The play before, Dixon nearly ended the game with a diving interception. He made sure it was over on the next one.
UW head coach Paul Chryst said he chose Bart Houston over redshirt freshman Alex Hornibrook to quarterback the overtime period because Houston gave the Badgers the best chance with what they wanted to execute during the overtime period. Houston had relieved Hornibrook down the stretch.
“I appreciate this group and what they did to give us a chance tonight,” Chryst said. “They found a way to win.”
Drew Brown tied the game for Nebraska at 17-17, following a Bart Houston interception, with a 35-yard field goal with 3:43 remaining. It was then Wisconsin took over. After a long night, senior running back Corey Clement finally broke a big run, a 41-yard dash down the Badger sideline to the Nebraska 34. After failing to get another first down, Chryst sent Endicott out for a 45-yard attempt, which he shanked. Nebraska got the ball back, but failed to score, forcing overtime.
“For us to win a game like that, playing 60-plus minutes,” Ogunbowale, who led the Badgers with 120 rushing yards on 11 carries, said. “It’s awesome.”
After three consecutive three-and-outs to start the game, two by Nebraska and one from Wisconsin, Clement used his new role of part-time punt returner to make an impact. He spun his way for a 24-yard return to set Wisconsin up near midfield. The next play was a 30-yard play action completion from redshirt freshman Alex Hornibrook to tight end Troy Fumagalli. Redshirt freshman running back Bradrick Shaw then scored from 21 yards away, charging through a massive hole in the middle.
Then came Nebraska’s mistake. Armstrong saw one-on-one coverage on the outside, and completely missed his man. Instead, he hit UW senior cornerback Sojourn Shelton in stride and Wisconsin took over at the 9-yard line, halting the first time the Cornhuskers advanced onto UW’s side of the field.
Connelly (11 tackles, seven solo) and Chikwe Obasih had already tipped passes at the line of scrimmage, but the Badgers’ third pass-breakup at the line — this one by Alec James — led to a turnover when the ball landed in Dixon’s hands.
The offense, led by Houston on this particular drive, took over at midfield. UW advanced the ball enough to set up Endicott’s 43-yard field goal, which gave Wisconsin a 10-7 lead, which held as the score at the halfway point.
Out of halftime, with UW offense looking inconsistent at best, the Badgers dialed up a 13-play, 74-yard drive that ended with Hornibrook hitting fifth-year senior wideout Robert Wheelwright on a nine-yard play action pass for a touchdown to give Wisconsin a 17-7 lead with 8:17 left in the third quarter.
Hornibrook back-pedaled to avoid oncoming pressure.
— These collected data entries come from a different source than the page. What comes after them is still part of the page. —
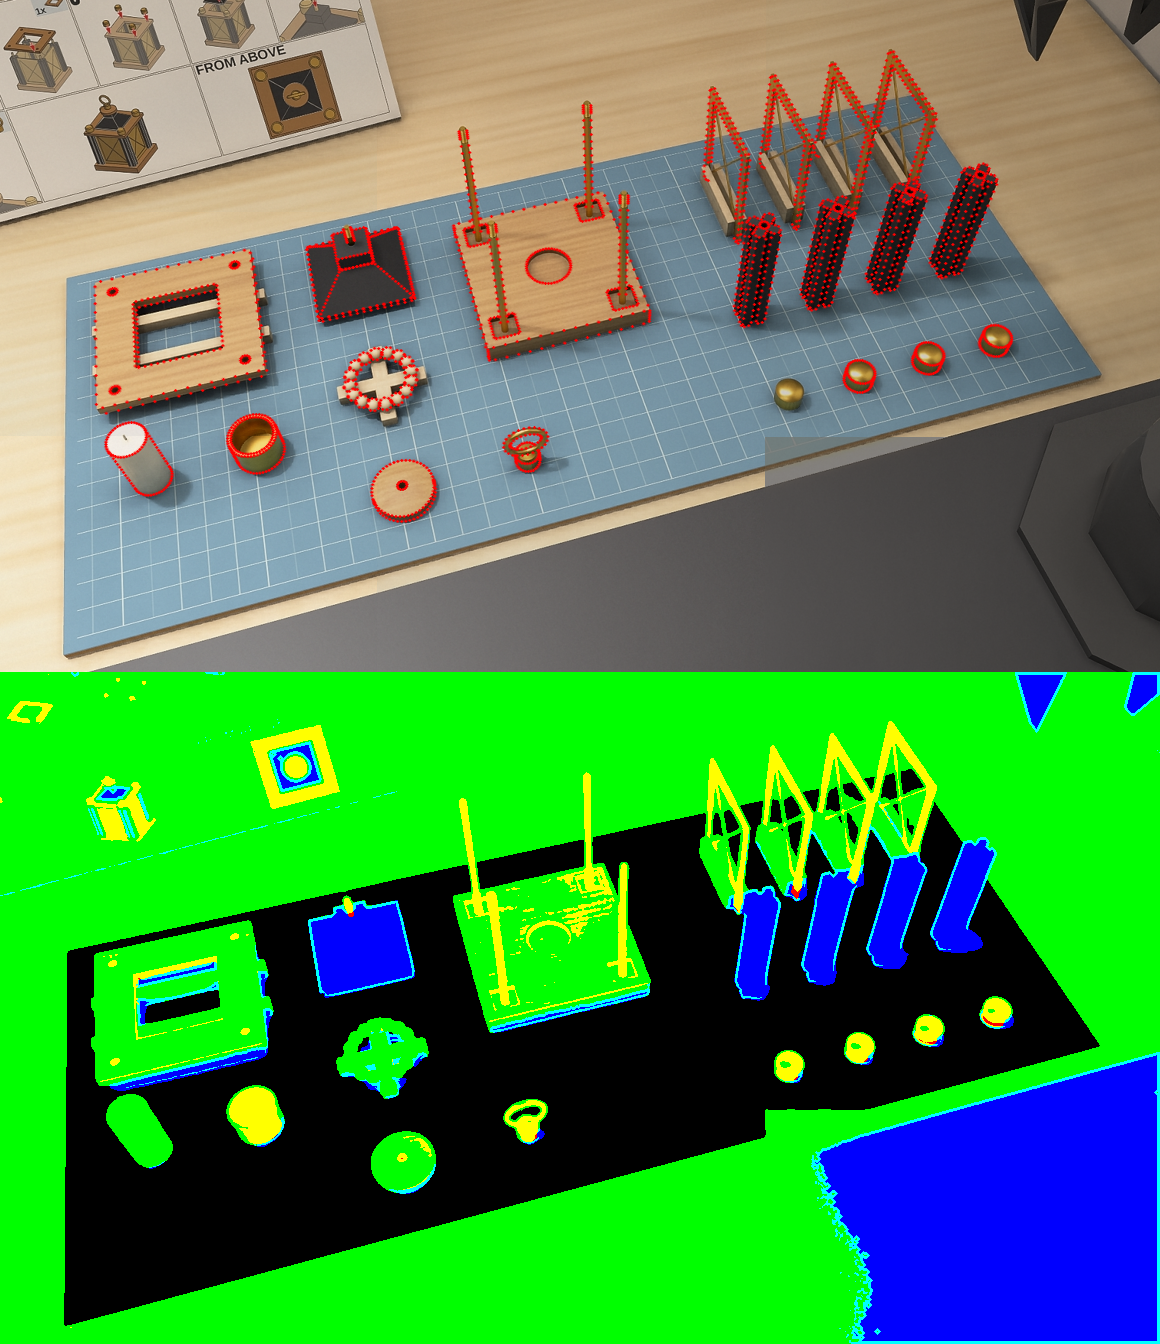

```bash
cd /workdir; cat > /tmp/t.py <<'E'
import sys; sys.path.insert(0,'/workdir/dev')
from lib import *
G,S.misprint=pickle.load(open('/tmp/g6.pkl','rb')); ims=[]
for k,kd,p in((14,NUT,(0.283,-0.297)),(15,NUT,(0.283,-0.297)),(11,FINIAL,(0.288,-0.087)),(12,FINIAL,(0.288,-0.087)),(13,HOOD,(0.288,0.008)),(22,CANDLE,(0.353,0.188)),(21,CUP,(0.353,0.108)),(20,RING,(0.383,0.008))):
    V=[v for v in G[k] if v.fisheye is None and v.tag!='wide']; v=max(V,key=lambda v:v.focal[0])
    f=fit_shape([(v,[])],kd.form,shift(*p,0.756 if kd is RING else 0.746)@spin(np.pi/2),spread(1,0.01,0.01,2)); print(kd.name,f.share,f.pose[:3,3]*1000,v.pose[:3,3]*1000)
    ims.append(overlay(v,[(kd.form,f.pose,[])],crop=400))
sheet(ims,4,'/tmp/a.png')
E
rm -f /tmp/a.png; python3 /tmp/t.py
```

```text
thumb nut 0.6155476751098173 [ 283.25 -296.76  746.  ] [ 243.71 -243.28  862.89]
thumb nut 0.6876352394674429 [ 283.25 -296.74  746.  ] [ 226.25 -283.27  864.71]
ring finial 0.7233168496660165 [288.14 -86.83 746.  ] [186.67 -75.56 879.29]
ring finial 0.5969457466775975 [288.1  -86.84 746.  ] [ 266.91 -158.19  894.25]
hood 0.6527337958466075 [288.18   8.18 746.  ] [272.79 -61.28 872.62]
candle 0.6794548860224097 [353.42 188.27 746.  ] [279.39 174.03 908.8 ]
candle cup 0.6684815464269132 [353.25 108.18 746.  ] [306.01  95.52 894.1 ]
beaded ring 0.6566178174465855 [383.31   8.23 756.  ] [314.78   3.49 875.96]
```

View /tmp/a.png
Wheelwright, who had cut across the middle of the field, was so open off the fake Hornibrook lofted it to his receiver with ease for Wheelwright’s first touchdown of the season.
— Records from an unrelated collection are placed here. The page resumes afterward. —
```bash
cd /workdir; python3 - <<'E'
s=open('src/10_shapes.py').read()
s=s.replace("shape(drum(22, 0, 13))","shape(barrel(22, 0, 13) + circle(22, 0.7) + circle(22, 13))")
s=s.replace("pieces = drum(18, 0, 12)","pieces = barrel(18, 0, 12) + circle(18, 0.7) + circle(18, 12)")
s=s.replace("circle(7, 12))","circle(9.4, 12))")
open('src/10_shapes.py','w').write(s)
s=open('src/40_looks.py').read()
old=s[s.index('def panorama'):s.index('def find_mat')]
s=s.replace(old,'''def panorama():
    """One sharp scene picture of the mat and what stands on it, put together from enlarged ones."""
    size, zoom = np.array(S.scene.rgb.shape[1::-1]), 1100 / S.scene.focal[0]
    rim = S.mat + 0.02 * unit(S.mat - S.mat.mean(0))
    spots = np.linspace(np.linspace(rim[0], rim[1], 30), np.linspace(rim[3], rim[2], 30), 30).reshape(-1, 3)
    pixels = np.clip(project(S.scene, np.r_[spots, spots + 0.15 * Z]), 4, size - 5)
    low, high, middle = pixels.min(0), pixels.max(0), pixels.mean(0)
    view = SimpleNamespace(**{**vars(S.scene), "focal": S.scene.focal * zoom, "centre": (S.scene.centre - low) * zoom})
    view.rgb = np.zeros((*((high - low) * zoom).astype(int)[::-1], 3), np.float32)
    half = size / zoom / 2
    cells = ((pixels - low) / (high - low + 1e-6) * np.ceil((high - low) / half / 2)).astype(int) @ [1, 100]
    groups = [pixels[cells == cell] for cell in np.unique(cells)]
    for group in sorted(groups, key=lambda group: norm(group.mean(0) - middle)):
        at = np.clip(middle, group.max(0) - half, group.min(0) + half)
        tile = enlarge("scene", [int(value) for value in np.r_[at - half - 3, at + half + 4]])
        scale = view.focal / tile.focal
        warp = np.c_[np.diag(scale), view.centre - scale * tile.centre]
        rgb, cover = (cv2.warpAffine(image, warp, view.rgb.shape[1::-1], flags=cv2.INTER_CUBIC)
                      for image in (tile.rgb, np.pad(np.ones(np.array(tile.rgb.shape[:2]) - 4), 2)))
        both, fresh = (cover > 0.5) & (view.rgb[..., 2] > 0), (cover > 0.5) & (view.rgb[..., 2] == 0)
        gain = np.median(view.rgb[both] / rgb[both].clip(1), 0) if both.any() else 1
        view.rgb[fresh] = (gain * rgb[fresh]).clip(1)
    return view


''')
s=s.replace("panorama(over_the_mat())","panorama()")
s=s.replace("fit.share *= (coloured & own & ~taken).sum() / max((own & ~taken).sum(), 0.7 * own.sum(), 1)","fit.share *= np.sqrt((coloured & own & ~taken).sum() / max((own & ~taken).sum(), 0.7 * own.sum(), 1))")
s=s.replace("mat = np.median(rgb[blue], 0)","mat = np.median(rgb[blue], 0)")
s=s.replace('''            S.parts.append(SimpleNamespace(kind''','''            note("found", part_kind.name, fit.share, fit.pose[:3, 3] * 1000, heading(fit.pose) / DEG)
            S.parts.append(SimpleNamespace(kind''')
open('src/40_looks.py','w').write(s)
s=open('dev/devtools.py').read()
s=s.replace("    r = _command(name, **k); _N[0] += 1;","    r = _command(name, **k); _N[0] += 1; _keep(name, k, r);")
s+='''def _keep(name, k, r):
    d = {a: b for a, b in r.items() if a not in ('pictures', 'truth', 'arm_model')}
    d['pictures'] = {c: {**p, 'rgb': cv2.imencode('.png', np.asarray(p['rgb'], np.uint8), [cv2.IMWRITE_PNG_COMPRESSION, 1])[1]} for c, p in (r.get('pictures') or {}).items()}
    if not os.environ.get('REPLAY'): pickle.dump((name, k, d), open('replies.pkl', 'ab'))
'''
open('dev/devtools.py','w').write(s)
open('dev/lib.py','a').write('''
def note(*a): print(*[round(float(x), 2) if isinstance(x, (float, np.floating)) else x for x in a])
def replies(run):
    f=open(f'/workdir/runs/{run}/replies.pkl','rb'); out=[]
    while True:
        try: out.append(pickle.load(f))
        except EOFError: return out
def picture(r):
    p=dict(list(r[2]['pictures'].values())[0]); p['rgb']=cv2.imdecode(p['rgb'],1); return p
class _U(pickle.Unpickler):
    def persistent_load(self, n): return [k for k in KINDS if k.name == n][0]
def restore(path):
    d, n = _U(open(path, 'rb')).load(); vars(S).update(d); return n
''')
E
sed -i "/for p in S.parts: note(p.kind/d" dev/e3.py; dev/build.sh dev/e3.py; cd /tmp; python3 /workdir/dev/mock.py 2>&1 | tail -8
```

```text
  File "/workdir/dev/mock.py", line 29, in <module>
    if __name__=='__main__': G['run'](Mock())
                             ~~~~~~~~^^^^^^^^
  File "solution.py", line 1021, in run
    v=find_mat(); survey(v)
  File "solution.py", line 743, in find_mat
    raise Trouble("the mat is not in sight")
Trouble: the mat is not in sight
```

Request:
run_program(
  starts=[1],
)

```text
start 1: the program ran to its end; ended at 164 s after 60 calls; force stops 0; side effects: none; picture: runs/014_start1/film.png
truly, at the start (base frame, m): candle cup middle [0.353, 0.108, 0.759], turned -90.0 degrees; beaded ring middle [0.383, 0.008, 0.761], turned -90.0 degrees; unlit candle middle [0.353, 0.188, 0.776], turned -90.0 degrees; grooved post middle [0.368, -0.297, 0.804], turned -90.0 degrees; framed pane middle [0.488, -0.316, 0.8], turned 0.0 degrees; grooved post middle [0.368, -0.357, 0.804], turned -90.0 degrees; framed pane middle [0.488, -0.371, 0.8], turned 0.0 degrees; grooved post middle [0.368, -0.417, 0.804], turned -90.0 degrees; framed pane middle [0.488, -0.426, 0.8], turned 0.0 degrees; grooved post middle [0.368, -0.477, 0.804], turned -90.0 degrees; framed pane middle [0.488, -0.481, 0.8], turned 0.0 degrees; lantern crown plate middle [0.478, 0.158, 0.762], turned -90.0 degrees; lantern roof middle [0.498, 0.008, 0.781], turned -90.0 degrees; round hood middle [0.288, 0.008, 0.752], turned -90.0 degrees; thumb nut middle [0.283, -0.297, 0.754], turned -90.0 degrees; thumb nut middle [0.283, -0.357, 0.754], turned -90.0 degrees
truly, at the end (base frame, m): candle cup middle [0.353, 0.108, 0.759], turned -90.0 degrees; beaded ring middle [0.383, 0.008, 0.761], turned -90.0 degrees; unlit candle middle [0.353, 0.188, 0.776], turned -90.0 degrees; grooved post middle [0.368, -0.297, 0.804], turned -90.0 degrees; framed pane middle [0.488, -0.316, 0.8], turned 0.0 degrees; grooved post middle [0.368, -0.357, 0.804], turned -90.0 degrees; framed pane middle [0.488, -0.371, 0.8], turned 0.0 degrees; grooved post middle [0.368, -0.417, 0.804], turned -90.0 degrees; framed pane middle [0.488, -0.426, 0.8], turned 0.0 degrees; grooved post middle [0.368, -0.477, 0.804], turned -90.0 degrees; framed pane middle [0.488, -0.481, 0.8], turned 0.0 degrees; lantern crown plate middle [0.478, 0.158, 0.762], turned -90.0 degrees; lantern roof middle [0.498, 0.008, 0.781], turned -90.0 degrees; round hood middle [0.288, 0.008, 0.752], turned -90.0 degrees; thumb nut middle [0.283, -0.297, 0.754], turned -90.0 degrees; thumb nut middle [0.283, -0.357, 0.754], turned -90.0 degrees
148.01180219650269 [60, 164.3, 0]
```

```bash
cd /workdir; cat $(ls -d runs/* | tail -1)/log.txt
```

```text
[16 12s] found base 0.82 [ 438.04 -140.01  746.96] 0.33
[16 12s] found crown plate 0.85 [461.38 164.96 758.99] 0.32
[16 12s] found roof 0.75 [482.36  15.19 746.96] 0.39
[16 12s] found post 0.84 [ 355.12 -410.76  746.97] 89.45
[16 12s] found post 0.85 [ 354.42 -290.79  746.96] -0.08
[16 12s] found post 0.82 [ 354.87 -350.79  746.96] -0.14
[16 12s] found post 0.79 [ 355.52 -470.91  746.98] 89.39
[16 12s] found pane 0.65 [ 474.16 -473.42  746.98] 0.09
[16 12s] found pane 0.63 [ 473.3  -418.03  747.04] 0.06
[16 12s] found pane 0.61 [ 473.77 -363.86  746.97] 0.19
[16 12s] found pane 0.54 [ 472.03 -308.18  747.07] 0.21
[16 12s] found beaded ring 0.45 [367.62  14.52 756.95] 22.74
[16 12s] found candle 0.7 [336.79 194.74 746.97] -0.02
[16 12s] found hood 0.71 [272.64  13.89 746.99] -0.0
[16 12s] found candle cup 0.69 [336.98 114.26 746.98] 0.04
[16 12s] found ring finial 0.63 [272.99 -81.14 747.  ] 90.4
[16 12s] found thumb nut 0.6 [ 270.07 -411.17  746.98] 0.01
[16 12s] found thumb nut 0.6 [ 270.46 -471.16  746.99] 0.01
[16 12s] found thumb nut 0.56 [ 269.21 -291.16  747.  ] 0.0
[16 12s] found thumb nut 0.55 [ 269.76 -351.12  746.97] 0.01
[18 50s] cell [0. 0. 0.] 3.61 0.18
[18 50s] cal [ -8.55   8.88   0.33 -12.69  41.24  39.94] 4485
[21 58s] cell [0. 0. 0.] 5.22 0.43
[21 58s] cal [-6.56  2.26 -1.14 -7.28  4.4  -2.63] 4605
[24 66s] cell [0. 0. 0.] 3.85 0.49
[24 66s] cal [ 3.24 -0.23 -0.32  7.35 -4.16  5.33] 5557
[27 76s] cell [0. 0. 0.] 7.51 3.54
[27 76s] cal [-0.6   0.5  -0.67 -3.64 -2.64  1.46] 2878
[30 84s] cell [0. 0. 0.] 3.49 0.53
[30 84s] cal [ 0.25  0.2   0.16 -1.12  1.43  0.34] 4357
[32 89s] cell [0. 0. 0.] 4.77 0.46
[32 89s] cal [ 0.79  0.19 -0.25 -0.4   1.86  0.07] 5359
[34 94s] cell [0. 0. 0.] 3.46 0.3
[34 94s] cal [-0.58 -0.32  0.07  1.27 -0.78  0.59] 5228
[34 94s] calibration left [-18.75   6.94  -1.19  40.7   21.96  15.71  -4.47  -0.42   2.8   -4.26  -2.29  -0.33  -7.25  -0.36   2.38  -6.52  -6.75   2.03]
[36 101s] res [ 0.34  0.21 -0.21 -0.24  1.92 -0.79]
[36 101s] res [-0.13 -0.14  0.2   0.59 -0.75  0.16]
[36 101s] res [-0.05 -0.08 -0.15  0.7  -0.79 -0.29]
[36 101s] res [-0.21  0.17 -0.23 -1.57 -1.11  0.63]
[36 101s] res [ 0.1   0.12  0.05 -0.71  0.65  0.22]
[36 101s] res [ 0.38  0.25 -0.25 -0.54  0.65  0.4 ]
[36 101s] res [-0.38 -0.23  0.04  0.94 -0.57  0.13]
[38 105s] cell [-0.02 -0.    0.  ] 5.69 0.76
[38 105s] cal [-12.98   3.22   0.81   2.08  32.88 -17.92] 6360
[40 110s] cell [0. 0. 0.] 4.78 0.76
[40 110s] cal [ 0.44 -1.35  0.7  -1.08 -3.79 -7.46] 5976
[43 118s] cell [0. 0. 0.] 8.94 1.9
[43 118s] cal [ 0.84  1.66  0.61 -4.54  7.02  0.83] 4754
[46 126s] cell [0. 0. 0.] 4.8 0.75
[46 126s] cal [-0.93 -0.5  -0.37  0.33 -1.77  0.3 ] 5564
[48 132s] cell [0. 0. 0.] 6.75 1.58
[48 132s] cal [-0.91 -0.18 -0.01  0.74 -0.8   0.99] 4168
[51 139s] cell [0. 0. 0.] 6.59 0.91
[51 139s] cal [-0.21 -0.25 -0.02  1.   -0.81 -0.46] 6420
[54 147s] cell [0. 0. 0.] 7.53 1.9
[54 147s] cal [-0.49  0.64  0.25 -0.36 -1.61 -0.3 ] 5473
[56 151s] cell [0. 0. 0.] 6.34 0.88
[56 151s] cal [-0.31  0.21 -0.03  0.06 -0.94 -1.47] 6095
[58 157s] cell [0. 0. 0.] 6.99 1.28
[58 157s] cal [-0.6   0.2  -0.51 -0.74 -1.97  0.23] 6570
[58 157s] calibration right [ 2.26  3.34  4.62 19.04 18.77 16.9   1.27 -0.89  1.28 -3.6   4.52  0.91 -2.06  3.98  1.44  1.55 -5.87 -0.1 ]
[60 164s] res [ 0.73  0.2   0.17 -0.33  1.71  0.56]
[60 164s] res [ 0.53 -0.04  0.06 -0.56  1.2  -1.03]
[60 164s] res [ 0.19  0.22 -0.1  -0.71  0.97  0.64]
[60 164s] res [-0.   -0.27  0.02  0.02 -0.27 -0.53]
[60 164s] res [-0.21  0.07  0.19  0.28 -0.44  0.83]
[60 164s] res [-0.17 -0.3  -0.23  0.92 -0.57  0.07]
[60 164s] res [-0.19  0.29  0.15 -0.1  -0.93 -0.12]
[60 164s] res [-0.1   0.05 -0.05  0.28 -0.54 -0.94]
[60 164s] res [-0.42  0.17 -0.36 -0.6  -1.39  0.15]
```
At that point, Wisconsin seemed primed to put the game away.
But not so fast.
The offenses rebutted each other like a presidential debate all night, with superb defensive play mixed in. The Nebraska offense drove down the field and, much like at the end of the first quarter, was threatening. The Cornhuskers began the fourth quarter inside the red zone. Armstrong punched in a draw from two yards out to cut the UW lead to 17-14.
When it was Wisconsin’s time to answer, Hornibrook showed his inexperience with a brutal interception to Nathan Gerry over the middle of the field. But the defense, like it has done all season, stepped up to force a three-and-out.
Ogunbowale, who had success all night on rushing plays out of shotgun formation, then broke the 100-yard mark with a 39-yard dash into Nebraska territory. Two plays later, Houston, in on his third drive of the game, threw into double coverage for Wisconsin’s second interception in as many offensive series, once again putting the balance of the game in the defense’s hands.
As it would turn out, that was a wise choice.